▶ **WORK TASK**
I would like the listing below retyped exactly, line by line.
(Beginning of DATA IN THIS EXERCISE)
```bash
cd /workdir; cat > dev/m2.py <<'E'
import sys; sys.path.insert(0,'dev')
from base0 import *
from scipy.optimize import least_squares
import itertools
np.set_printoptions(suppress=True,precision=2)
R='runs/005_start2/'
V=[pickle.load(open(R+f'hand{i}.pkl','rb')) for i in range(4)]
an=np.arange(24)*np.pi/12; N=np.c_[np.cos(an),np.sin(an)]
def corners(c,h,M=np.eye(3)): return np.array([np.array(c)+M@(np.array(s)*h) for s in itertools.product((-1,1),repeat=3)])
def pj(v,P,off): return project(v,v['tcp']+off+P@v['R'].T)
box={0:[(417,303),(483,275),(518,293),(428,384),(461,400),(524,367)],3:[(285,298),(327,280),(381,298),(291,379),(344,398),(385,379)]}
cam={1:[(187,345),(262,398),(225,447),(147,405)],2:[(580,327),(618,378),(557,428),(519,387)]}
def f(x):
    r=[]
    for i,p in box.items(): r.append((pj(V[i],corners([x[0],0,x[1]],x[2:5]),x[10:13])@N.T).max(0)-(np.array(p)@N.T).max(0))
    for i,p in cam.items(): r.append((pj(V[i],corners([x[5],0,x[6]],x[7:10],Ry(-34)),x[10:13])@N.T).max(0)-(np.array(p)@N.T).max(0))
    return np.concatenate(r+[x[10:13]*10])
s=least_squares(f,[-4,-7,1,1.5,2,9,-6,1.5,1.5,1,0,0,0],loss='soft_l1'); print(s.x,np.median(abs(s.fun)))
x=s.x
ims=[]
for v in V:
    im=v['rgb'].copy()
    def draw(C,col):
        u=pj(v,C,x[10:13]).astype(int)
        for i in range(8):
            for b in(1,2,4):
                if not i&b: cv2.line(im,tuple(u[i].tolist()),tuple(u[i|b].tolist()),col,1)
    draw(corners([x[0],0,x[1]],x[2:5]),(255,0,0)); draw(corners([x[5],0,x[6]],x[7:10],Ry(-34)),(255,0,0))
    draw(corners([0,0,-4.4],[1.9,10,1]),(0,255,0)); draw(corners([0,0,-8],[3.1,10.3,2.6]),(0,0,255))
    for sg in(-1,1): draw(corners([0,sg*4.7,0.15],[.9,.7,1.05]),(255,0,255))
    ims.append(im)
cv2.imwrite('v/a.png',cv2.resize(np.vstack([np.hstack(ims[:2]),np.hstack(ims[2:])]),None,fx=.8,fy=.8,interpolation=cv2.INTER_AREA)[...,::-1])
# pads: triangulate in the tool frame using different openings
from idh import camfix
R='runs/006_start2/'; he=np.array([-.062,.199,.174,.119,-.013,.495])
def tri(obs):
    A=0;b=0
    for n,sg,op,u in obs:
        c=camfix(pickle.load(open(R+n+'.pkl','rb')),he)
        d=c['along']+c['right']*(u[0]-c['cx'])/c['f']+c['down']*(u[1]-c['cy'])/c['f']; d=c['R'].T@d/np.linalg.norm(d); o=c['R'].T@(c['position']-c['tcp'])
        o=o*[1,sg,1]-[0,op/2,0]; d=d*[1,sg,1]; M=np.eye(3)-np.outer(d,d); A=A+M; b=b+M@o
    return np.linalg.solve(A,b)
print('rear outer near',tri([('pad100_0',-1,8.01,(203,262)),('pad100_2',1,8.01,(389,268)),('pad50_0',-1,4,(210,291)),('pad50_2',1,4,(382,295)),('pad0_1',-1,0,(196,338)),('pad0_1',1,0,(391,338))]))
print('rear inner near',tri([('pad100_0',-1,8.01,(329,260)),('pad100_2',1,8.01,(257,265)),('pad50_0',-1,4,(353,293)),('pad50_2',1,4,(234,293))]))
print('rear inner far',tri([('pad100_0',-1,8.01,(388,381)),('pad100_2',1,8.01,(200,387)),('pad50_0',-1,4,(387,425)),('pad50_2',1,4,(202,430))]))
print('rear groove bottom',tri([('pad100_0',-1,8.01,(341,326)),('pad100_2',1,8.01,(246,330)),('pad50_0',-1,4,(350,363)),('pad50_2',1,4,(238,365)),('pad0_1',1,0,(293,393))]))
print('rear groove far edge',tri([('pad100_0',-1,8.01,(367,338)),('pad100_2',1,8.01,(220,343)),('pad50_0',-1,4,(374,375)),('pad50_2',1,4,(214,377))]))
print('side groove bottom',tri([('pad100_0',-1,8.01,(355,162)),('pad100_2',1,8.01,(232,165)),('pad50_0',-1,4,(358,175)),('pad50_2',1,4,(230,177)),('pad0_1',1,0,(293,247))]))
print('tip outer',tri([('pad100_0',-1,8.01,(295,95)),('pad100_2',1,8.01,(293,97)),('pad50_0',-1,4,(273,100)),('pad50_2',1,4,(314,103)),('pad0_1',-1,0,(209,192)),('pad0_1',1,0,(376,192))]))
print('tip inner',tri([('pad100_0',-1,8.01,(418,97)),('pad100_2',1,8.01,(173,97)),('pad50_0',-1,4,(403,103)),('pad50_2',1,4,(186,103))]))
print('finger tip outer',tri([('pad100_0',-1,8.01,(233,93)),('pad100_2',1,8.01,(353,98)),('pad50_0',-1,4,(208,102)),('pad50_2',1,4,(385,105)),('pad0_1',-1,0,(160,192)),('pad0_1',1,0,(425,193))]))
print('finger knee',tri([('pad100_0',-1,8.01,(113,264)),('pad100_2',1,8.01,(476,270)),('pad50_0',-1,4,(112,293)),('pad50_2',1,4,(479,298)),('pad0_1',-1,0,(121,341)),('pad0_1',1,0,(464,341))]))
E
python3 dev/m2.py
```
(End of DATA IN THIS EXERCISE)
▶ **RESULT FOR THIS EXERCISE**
```bash
cd /workdir; cat > dev/m2.py <<'E'
import sys; sys.path.insert(0,'dev')
from base0 import *
from scipy.optimize import least_squares
import itertools
np.set_printoptions(suppress=True,precision=2)
R='runs/005_start2/'
V=[pickle.load(open(R+f'hand{i}.pkl','rb')) for i in range(4)]
an=np.arange(24)*np.pi/12; N=np.c_[np.cos(an),np.sin(an)]
def corners(c,h,M=np.eye(3)): return np.array([np.array(c)+M@(np.array(s)*h) for s in itertools.product((-1,1),repeat=3)])
def pj(v,P,off): return project(v,v['tcp']+off+P@v['R'].T)
box={0:[(417,303),(483,275),(518,293),(428,384),(461,400),(524,367)],3:[(285,298),(327,280),(381,298),(291,379),(344,398),(385,379)]}
cam={1:[(187,345),(262,398),(225,447),(147,405)],2:[(580,327),(618,378),(557,428),(519,387)]}
def f(x):
    r=[]
    for i,p in box.items(): r.append((pj(V[i],corners([x[0],0,x[1]],x[2:5]),x[10:13])@N.T).max(0)-(np.array(p)@N.T).max(0))
    for i,p in cam.items(): r.append((pj(V[i],corners([x[5],0,x[6]],x[7:10],Ry(-34)),x[10:13])@N.T).max(0)-(np.array(p)@N.T).max(0))
    return np.concatenate(r+[x[10:13]*10])
s=least_squares(f,[-4,-7,1,1.5,2,9,-6,1.5,1.5,1,0,0,0],loss='soft_l1'); print(s.x,np.median(abs(s.fun)))
x=s.x
ims=[]
for v in V:
    im=v['rgb'].copy()
    def draw(C,col):
        u=pj(v,C,x[10:13]).astype(int)
        for i in range(8):
            for b in(1,2,4):
                if not i&b: cv2.line(im,tuple(u[i].tolist()),tuple(u[i|b].tolist()),col,1)
    draw(corners([x[0],0,x[1]],x[2:5]),(255,0,0)); draw(corners([x[5],0,x[6]],x[7:10],Ry(-34)),(255,0,0))
    draw(corners([0,0,-4.4],[1.9,10,1]),(0,255,0)); draw(corners([0,0,-8],[3.1,10.3,2.6]),(0,0,255))
    for sg in(-1,1): draw(corners([0,sg*4.7,0.15],[.9,.7,1.05]),(255,0,255))
    ims.append(im)
cv2.imwrite('v/a.png',cv2.resize(np.vstack([np.hstack(ims[:2]),np.hstack(ims[2:])]),None,fx=.8,fy=.8,interpolation=cv2.INTER_AREA)[...,::-1])
# pads: triangulate in the tool frame using different openings
from idh import camfix
R='runs/006_start2/'; he=np.array([-.062,.199,.174,.119,-.013,.495])
def tri(obs):
    A=0;b=0
    for n,sg,op,u in obs:
        c=camfix(pickle.load(open(R+n+'.pkl','rb')),he)
        d=c['along']+c['right']*(u[0]-c['cx'])/c['f']+c['down']*(u[1]-c['cy'])/c['f']; d=c['R'].T@d/np.linalg.norm(d); o=c['R'].T@(c['position']-c['tcp'])
        o=o*[1,sg,1]-[0,op/2,0]; d=d*[1,sg,1]; M=np.eye(3)-np.outer(d,d); A=A+M; b=b+M@o
    return np.linalg.solve(A,b)
print('rear outer near',tri([('pad100_0',-1,8.01,(203,262)),('pad100_2',1,8.01,(389,268)),('pad50_0',-1,4,(210,291)),('pad50_2',1,4,(382,295)),('pad0_1',-1,0,(196,338)),('pad0_1',1,0,(391,338))]))
print('rear inner near',tri([('pad100_0',-1,8.01,(329,260)),('pad100_2',1,8.01,(257,265)),('pad50_0',-1,4,(353,293)),('pad50_2',1,4,(234,293))]))
print('rear inner far',tri([('pad100_0',-1,8.01,(388,381)),('pad100_2',1,8.01,(200,387)),('pad50_0',-1,4,(387,425)),('pad50_2',1,4,(202,430))]))
print('rear groove bottom',tri([('pad100_0',-1,8.01,(341,326)),('pad100_2',1,8.01,(246,330)),('pad50_0',-1,4,(350,363)),('pad50_2',1,4,(238,365)),('pad0_1',1,0,(293,393))]))
print('rear groove far edge',tri([('pad100_0',-1,8.01,(367,338)),('pad100_2',1,8.01,(220,343)),('pad50_0',-1,4,(374,375)),('pad50_2',1,4,(214,377))]))
print('side groove bottom',tri([('pad100_0',-1,8.01,(355,162)),('pad100_2',1,8.01,(232,165)),('pad50_0',-1,4,(358,175)),('pad50_2',1,4,(230,177)),('pad0_1',1,0,(293,247))]))
print('tip outer',tri([('pad100_0',-1,8.01,(295,95)),('pad100_2',1,8.01,(293,97)),('pad50_0',-1,4,(273,100)),('pad50_2',1,4,(314,103)),('pad0_1',-1,0,(209,192)),('pad0_1',1,0,(376,192))]))
print('tip inner',tri([('pad100_0',-1,8.01,(418,97)),('pad100_2',1,8.01,(173,97)),('pad50_0',-1,4,(403,103)),('pad50_2',1,4,(186,103))]))
print('finger tip outer',tri([('pad100_0',-1,8.01,(233,93)),('pad100_2',1,8.01,(353,98)),('pad50_0',-1,4,(208,102)),('pad50_2',1,4,(385,105)),('pad0_1',-1,0,(160,192)),('pad0_1',1,0,(425,193))]))
print('finger knee',tri([('pad100_0',-1,8.01,(113,264)),('pad100_2',1,8.01,(476,270)),('pad50_0',-1,4,(112,293)),('pad50_2',1,4,(479,298)),('pad0_1',-1,0,(121,341)),('pad0_1',1,0,(464,341))]))
E
python3 dev/m2.py
```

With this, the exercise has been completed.